At Monday night's township commissioner meeting, Charter submitted two rezoning petitions for the land. One would increase the residential density of part of the tract; the other would allow offices, parks and community facilities on the other section.
Through an assistant Monday afternoon, Charter CEO Robert Bowman declined to comment on what his company has planned for the site.
No one from Charter attended Monday's meeting, which is not unusual at this stage of the planning process, township officials said.
The first time township residents will hear details of Charter's latest proposal will be next month, on Wednesday, Nov. 19, when the plan will go before the township planning commission. The plan also will go before the county planning commission, and then go to a public hearing, likely in January.
Township Commissioner Carol Simpson said Charter has a seven-year history with the tract, known as the Gammache farm, which is owned by Lancaster Catholic High School.
"The first time they walked that property was Sept. 12, 2001," she noted, which was the day after the terrorist attacks.
Township officials have taken a cautious approach to rezoning proposals for the land.
"We are looking at what the possibilities are," Simpson said, noting that township officials make a rezoning decision based on whether the rezoning makes sense for the tract, not necessarily on what a developer says it is planning.
"Even under the best of intentions, plans change, circumstances change, the economy changes," she said. "Once that land is rezoned, Charter Homes could sell it, sell part of it, they could do a number of things."
The farm began its journey toward development more than 10 years ago, in 1997.

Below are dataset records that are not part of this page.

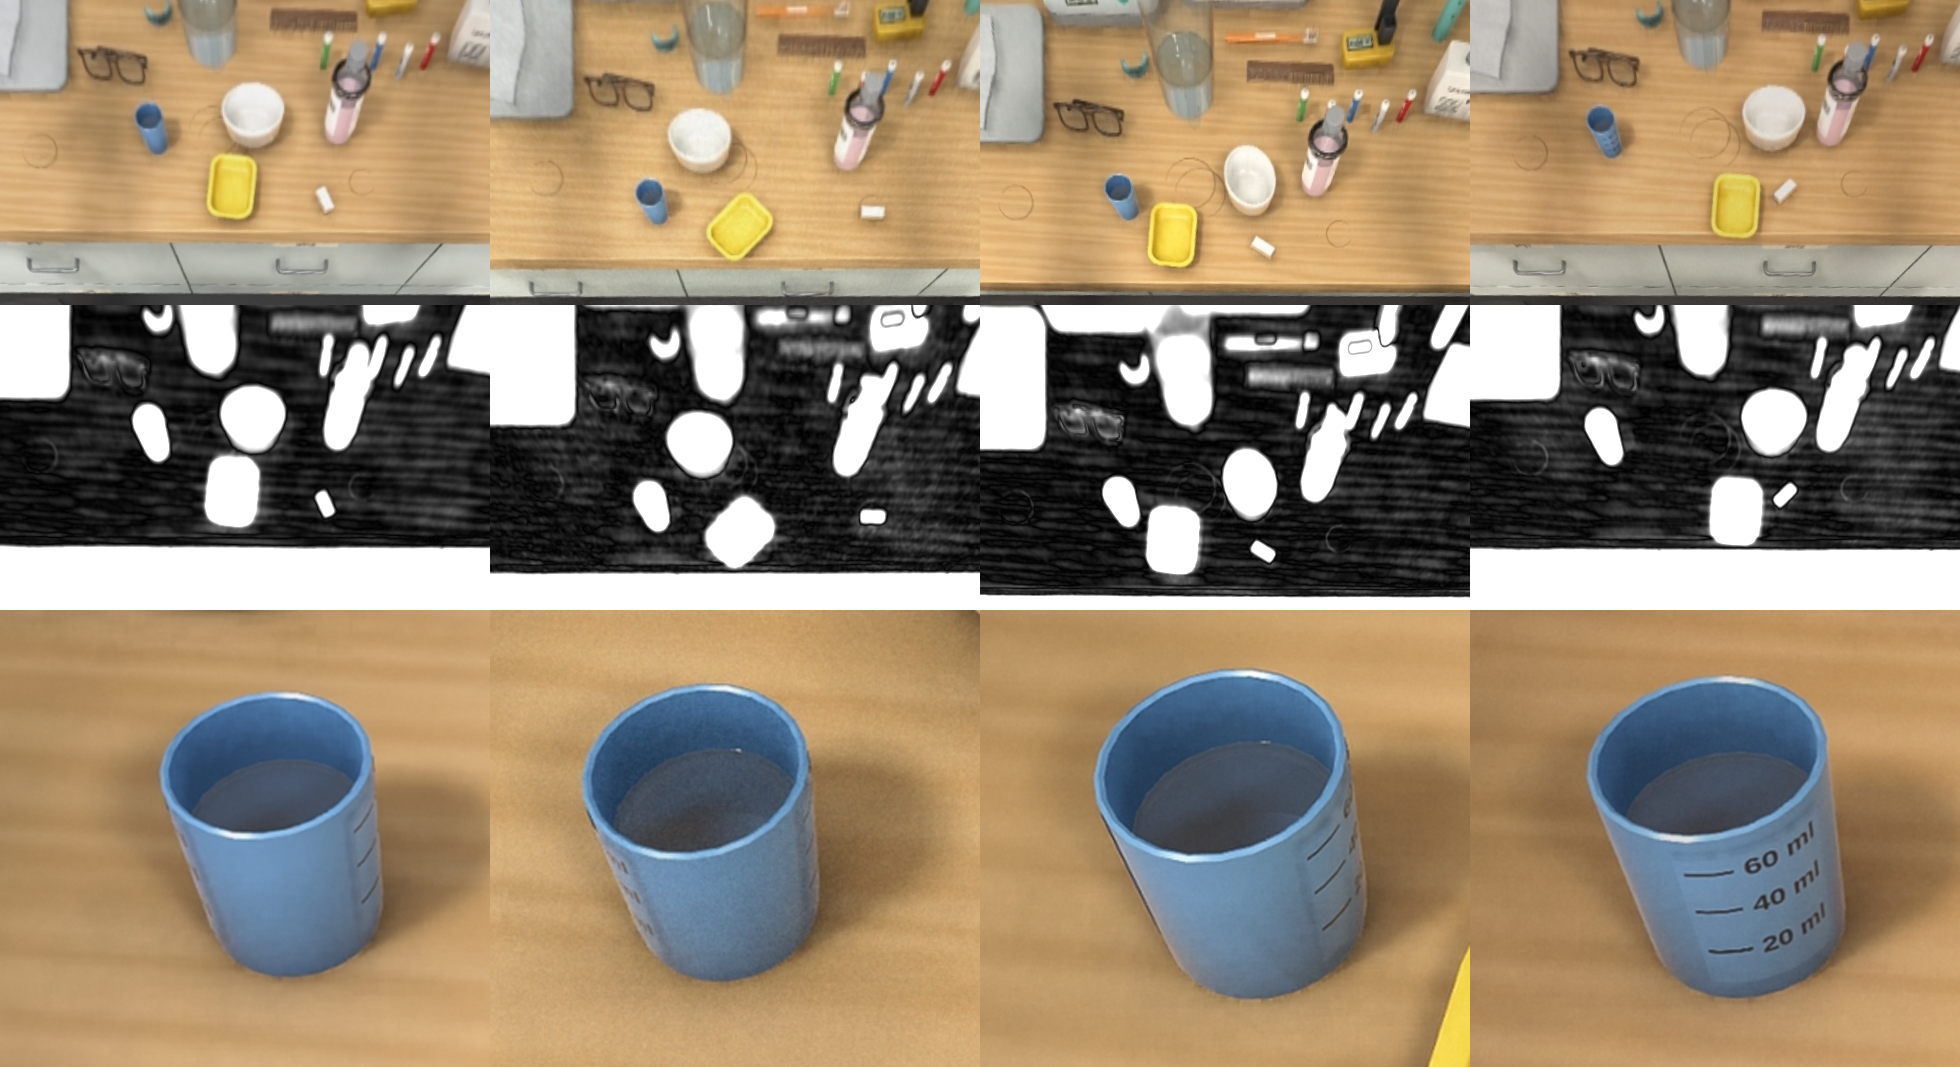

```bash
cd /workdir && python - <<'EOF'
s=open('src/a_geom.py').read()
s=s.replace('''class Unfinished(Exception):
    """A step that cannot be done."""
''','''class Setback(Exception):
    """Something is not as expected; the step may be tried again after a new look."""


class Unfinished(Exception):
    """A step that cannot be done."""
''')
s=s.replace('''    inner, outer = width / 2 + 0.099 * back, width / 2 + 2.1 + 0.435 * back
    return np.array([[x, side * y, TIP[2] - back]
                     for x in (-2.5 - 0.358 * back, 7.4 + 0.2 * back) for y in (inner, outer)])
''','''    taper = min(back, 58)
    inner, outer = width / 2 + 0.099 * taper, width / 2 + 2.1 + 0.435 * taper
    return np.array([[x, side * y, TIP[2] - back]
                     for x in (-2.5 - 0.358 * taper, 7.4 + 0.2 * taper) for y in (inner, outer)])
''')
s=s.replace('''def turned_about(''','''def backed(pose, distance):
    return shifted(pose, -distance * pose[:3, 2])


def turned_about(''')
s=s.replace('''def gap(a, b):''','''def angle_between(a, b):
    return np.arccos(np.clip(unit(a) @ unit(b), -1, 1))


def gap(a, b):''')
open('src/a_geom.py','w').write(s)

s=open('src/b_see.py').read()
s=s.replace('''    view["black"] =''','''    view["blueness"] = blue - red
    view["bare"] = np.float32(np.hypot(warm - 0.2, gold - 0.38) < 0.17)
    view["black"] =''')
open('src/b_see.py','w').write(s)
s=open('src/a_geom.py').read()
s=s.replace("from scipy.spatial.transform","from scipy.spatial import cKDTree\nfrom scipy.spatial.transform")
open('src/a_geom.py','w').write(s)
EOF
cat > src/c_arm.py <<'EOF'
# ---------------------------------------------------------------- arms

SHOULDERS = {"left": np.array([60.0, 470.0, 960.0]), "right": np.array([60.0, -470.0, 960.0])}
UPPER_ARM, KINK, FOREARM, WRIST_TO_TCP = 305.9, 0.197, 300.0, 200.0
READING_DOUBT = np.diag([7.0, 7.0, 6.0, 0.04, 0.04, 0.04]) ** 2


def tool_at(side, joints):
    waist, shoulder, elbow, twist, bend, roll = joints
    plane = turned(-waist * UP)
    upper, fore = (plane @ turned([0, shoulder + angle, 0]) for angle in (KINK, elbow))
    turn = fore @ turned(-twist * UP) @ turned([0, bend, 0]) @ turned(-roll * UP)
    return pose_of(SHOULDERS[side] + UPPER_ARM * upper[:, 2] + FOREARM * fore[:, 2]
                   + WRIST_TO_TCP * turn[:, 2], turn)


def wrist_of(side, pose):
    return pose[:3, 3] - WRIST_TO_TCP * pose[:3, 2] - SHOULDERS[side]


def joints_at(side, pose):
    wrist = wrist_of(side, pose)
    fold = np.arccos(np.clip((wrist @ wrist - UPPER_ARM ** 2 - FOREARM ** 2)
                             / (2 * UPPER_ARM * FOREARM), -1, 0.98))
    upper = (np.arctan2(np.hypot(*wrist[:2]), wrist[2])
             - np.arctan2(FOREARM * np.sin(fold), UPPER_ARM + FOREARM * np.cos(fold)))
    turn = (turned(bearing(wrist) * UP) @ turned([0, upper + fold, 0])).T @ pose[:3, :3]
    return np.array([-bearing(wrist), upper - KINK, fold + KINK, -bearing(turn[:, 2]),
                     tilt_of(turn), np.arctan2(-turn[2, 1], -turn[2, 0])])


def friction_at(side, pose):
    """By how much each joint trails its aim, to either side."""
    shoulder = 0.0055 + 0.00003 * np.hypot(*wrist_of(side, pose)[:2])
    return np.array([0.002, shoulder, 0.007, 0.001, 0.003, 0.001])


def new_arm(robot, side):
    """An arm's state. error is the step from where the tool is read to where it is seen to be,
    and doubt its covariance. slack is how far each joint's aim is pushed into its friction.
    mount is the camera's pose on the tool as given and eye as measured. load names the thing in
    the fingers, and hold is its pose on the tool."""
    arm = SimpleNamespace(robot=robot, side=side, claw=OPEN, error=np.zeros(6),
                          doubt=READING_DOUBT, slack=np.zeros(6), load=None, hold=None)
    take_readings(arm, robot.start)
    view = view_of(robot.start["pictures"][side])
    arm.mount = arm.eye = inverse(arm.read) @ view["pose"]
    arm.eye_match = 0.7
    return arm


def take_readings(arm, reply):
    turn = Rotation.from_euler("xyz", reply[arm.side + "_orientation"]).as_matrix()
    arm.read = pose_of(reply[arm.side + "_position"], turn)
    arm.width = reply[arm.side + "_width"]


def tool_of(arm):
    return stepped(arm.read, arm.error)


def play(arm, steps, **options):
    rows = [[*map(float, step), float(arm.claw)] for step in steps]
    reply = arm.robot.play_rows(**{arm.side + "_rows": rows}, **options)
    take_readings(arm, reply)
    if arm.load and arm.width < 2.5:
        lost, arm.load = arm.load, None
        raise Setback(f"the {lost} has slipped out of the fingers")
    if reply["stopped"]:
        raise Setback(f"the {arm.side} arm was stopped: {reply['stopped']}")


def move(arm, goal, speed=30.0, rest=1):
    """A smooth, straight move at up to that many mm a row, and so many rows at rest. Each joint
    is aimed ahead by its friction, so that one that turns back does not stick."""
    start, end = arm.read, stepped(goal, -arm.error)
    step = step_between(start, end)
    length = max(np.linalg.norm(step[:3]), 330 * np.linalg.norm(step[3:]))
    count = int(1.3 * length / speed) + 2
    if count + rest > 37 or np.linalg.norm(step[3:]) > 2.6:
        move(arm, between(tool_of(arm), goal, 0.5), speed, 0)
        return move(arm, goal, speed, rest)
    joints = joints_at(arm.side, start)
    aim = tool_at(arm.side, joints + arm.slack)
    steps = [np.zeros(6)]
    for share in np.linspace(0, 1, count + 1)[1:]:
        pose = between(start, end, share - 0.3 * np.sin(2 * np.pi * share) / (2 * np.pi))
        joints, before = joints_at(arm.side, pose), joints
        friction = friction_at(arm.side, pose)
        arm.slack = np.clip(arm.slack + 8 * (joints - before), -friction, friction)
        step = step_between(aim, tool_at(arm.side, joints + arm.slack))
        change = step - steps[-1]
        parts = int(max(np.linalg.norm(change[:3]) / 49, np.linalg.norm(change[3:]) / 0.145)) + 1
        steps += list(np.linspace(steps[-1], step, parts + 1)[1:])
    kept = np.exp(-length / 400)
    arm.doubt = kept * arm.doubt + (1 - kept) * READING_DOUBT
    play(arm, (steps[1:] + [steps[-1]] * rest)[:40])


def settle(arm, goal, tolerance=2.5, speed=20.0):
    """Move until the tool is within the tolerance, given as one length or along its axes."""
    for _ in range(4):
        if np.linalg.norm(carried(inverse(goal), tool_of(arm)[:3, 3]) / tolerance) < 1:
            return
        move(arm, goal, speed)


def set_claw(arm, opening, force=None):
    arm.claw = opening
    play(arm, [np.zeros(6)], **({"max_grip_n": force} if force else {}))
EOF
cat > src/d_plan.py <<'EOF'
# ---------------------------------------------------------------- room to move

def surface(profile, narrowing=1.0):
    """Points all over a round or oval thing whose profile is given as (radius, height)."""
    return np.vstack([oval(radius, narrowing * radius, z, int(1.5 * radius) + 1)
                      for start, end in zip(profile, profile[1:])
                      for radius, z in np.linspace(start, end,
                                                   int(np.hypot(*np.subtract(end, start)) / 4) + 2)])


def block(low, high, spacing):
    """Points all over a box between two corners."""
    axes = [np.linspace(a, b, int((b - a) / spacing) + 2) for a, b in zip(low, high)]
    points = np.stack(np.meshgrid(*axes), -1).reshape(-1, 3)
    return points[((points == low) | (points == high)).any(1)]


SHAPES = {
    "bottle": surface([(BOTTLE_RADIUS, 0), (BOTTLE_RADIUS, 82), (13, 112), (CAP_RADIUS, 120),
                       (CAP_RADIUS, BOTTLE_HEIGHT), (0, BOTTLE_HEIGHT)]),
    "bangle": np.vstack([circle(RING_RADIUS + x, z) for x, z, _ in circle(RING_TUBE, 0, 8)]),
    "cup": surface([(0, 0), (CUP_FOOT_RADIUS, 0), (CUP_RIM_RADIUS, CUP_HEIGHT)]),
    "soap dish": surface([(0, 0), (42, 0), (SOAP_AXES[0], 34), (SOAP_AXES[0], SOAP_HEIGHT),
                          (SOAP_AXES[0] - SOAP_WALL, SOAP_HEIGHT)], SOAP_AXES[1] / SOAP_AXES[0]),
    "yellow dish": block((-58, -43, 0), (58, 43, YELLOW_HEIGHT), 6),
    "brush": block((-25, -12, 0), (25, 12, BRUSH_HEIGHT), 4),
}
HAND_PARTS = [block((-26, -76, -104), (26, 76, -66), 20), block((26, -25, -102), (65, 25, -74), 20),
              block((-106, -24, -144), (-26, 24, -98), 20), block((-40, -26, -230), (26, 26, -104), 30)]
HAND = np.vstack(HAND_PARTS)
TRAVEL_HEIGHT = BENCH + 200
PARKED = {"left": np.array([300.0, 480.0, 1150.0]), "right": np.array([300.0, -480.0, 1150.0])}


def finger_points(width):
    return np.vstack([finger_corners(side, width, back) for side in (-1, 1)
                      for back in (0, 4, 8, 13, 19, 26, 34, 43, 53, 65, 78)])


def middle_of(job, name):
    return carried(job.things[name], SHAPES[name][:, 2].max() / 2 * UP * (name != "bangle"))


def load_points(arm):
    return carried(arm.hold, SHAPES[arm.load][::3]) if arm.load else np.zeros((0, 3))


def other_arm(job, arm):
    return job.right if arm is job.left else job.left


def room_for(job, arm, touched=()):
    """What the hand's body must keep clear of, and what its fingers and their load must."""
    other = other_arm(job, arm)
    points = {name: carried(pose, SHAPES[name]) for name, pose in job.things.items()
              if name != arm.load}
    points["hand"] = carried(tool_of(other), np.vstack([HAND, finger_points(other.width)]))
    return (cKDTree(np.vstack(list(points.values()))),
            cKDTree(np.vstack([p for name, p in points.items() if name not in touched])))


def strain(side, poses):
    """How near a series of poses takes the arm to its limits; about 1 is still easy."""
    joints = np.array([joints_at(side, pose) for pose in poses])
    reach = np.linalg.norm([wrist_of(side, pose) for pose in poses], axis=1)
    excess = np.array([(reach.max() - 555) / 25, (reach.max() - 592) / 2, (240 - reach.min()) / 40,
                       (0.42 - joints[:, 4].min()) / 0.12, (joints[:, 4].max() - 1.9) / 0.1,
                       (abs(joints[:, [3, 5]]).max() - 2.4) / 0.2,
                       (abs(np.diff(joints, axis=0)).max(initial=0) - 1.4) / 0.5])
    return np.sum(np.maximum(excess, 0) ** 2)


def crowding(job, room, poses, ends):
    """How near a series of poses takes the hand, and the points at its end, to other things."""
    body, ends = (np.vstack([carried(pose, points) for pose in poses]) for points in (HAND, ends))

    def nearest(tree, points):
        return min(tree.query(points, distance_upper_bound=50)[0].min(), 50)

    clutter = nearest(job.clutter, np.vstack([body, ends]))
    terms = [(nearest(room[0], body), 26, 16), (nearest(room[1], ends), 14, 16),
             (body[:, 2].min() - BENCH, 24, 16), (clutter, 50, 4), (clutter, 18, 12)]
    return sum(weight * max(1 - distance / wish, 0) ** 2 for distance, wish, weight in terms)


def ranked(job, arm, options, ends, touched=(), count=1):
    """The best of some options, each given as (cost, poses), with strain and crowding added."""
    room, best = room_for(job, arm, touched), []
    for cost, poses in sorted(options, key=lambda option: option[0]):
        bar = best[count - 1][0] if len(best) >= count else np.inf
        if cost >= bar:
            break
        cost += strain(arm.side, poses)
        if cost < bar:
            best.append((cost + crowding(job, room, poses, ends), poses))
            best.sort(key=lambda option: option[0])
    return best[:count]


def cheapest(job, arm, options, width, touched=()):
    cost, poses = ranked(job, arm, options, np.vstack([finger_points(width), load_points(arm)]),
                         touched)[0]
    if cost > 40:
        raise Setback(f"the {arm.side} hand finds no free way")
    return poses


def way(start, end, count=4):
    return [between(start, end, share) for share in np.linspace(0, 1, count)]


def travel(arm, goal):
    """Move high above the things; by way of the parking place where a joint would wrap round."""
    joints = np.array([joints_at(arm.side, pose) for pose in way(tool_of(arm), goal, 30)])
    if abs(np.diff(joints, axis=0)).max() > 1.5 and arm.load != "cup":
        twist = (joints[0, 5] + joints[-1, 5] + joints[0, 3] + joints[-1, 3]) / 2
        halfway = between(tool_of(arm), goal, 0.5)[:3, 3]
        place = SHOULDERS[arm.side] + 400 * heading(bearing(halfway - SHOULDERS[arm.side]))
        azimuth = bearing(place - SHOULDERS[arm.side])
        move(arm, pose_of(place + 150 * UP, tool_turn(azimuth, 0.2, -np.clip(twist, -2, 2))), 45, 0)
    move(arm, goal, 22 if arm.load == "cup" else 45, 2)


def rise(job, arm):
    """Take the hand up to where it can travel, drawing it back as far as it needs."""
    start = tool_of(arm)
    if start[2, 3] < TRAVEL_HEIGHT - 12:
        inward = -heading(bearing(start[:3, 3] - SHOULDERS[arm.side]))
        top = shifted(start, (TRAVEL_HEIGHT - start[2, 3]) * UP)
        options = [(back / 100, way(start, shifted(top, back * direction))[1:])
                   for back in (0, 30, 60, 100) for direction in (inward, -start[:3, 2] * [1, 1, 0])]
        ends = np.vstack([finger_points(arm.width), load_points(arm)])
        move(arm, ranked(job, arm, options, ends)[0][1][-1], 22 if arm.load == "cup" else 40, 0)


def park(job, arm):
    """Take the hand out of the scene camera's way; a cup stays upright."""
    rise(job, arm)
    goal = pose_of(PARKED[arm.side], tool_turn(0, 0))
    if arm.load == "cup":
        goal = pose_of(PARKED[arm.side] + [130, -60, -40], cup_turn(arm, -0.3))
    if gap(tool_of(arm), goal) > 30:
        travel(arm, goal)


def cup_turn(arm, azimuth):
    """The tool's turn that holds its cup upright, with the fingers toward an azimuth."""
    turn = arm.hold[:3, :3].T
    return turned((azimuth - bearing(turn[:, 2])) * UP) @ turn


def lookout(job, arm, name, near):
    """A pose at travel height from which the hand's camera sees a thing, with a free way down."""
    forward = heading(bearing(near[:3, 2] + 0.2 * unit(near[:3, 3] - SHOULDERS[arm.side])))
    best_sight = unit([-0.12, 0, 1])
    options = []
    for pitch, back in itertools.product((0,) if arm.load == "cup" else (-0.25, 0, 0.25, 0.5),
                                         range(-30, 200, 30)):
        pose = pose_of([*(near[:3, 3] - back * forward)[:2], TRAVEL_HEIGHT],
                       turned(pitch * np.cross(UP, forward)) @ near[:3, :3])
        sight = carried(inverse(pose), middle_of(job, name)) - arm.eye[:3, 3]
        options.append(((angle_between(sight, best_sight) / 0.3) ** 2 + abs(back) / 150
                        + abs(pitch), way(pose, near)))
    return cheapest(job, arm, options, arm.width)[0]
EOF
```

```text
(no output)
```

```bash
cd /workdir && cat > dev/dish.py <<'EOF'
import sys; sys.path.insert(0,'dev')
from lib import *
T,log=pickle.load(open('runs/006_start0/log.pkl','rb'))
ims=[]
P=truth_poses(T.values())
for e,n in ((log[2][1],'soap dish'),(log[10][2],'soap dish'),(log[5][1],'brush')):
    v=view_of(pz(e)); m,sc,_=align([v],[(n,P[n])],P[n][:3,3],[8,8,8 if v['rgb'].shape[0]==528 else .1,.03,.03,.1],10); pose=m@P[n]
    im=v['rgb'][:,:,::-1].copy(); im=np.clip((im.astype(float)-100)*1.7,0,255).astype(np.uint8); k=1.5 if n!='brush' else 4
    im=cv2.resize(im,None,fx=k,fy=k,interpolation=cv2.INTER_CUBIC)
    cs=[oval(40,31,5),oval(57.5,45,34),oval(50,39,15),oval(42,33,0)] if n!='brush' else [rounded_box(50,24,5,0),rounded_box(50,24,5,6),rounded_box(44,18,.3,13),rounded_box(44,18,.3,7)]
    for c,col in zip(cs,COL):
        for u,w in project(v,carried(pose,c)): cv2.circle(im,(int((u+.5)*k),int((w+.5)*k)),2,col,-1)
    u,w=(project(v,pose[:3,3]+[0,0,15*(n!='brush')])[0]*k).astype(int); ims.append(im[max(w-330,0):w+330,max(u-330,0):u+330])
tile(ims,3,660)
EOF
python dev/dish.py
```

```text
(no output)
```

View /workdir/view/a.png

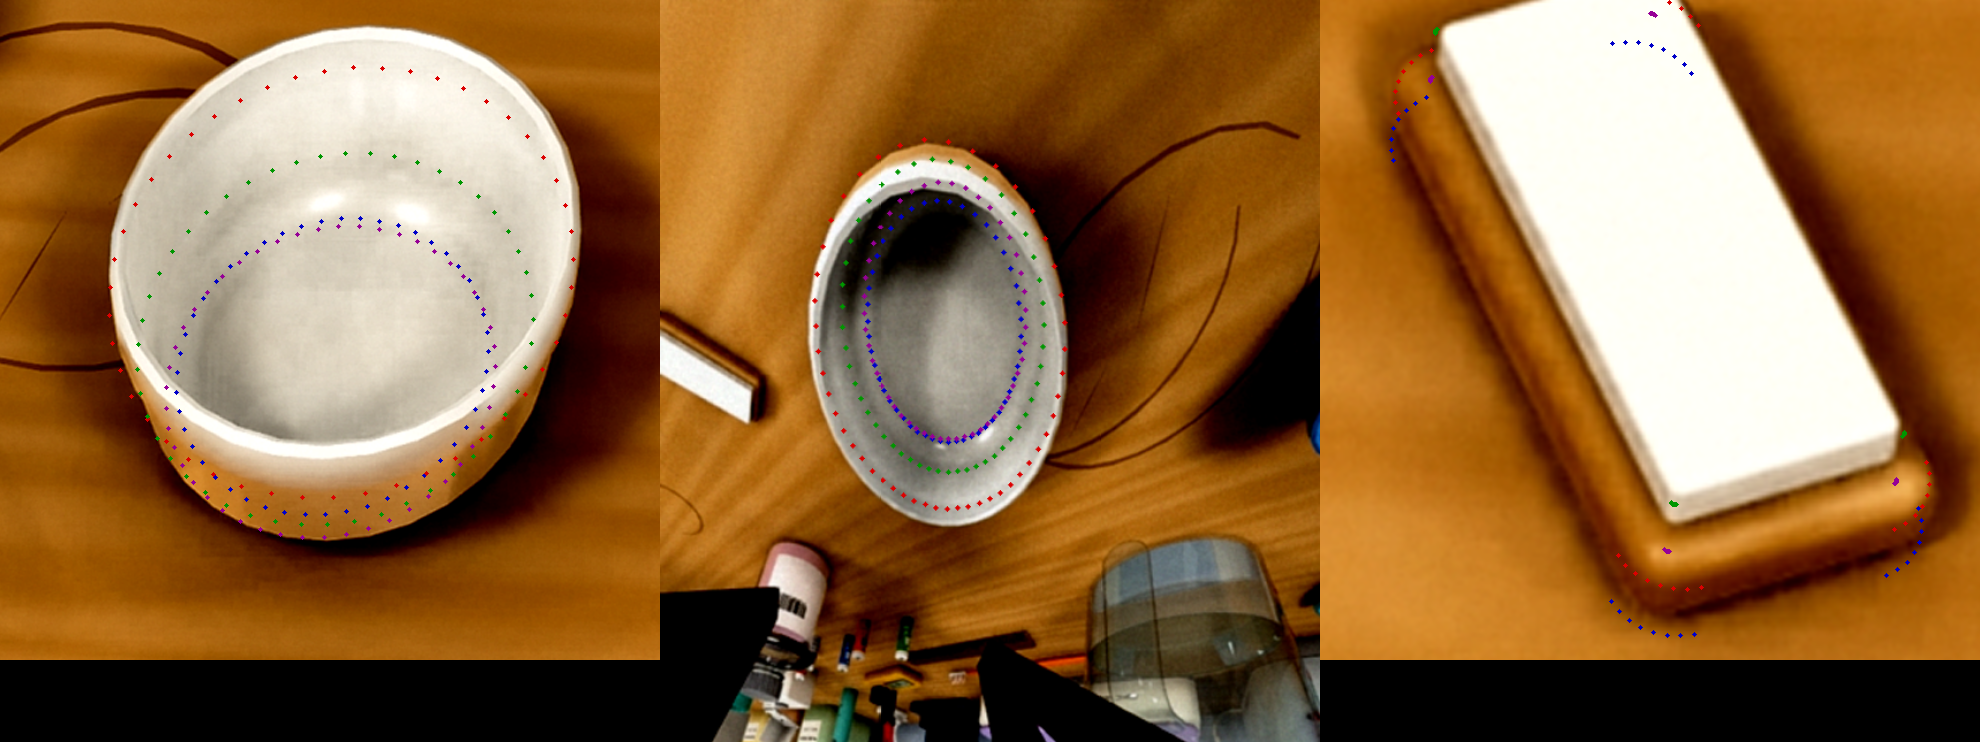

That's when the tract was bequeathed to Lancaster Catholic High School by the Gammache family. Jacques and Vincent Gammache graduated from the school in the 1940s. Vincent Gammache lived on the land until he died in 2001.
Two years later, in 2003, Charter Homes held its first meeting with nearby residents about its plans for the land.
Those original plans called for 125 duplexes, condominiums and single-family homes that Charter planned to market mostly to people age 55 and older.
The plans also called for 140,000 square feet of commercial and professional space, to be divided among several buildings resembling historical Lancaster County businesses, such as tobacco warehouses and grist mills. The idea was to make it a planned residential development, similar to the Brighton development off Fruitville Pike in the the township.
Two years later, in 2005, Charter Homes modified and enlarged its plans. It wanted to build 207 housing units, including 85 single-family homes, 48 condominiums and 74 apartments.
The apartments would have been above retail stores also earmarked for the site.
Residents and township officials expressed concerns about traffic and access to the development, which is near the ramps connecting Route 30 and New Holland Pike.
Earlier this year, Charter came back with a scaled-back plan for 70 homes and 40,000 square feet in commercial space, a compromise it said it worked out with township officials and neighboring Grandview Heights residents.
A few weeks later, Charter asked the commissioners for an extension on the plan, saying that its new proposal was not complete. It is not known if this is the plan that Charter will put forward in November.